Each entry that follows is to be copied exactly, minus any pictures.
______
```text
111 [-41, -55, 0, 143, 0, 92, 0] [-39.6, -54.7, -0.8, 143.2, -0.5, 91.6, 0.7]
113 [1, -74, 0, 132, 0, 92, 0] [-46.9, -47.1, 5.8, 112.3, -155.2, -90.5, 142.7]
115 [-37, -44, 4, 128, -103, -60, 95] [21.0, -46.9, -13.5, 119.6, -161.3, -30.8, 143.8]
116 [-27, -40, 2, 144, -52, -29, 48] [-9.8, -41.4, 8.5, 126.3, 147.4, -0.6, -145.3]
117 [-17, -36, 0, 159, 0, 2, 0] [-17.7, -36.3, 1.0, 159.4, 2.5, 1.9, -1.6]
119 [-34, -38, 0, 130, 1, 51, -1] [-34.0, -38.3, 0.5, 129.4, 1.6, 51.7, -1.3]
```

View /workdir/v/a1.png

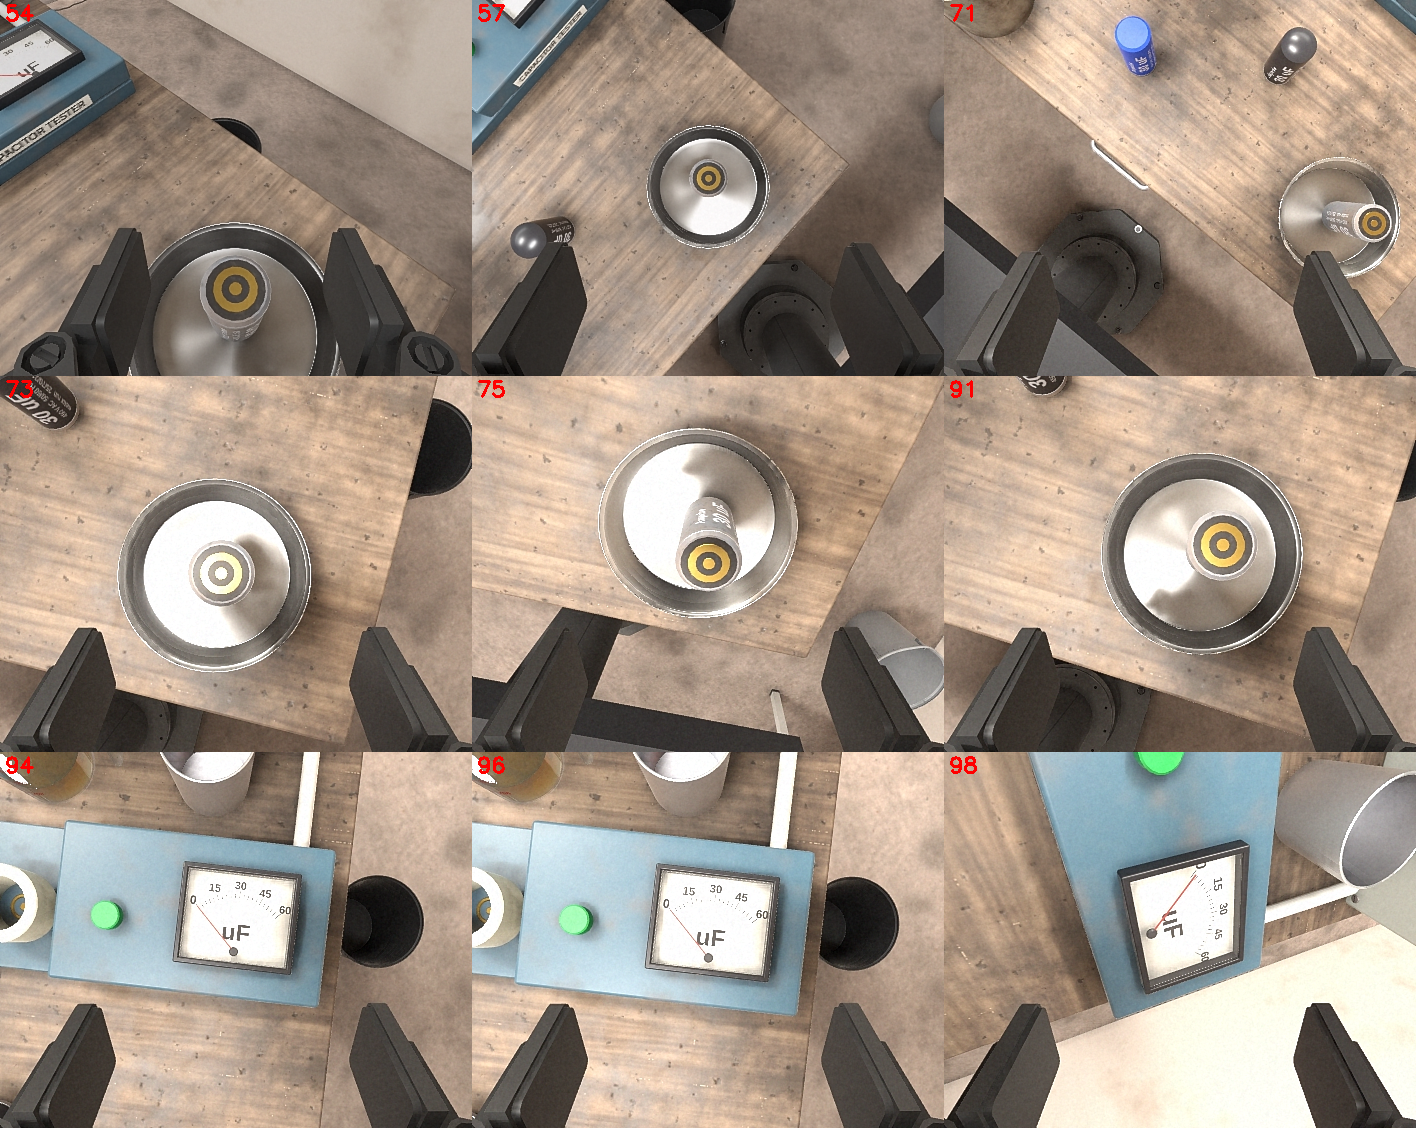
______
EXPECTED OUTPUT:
```text
111 [-41, -55, 0, 143, 0, 92, 0] [-39.6, -54.7, -0.8, 143.2, -0.5, 91.6, 0.7]
113 [1, -74, 0, 132, 0, 92, 0] [-46.9, -47.1, 5.8, 112.3, -155.2, -90.5, 142.7]
115 [-37, -44, 4, 128, -103, -60, 95] [21.0, -46.9, -13.5, 119.6, -161.3, -30.8, 143.8]
116 [-27, -40, 2, 144, -52, -29, 48] [-9.8, -41.4, 8.5, 126.3, 147.4, -0.6, -145.3]
117 [-17, -36, 0, 159, 0, 2, 0] [-17.7, -36.3, 1.0, 159.4, 2.5, 1.9, -1.6]
119 [-34, -38, 0, 130, 1, 51, -1] [-34.0, -38.3, 0.5, 129.4, 1.6, 51.7, -1.3]
```

View /workdir/v/a1.png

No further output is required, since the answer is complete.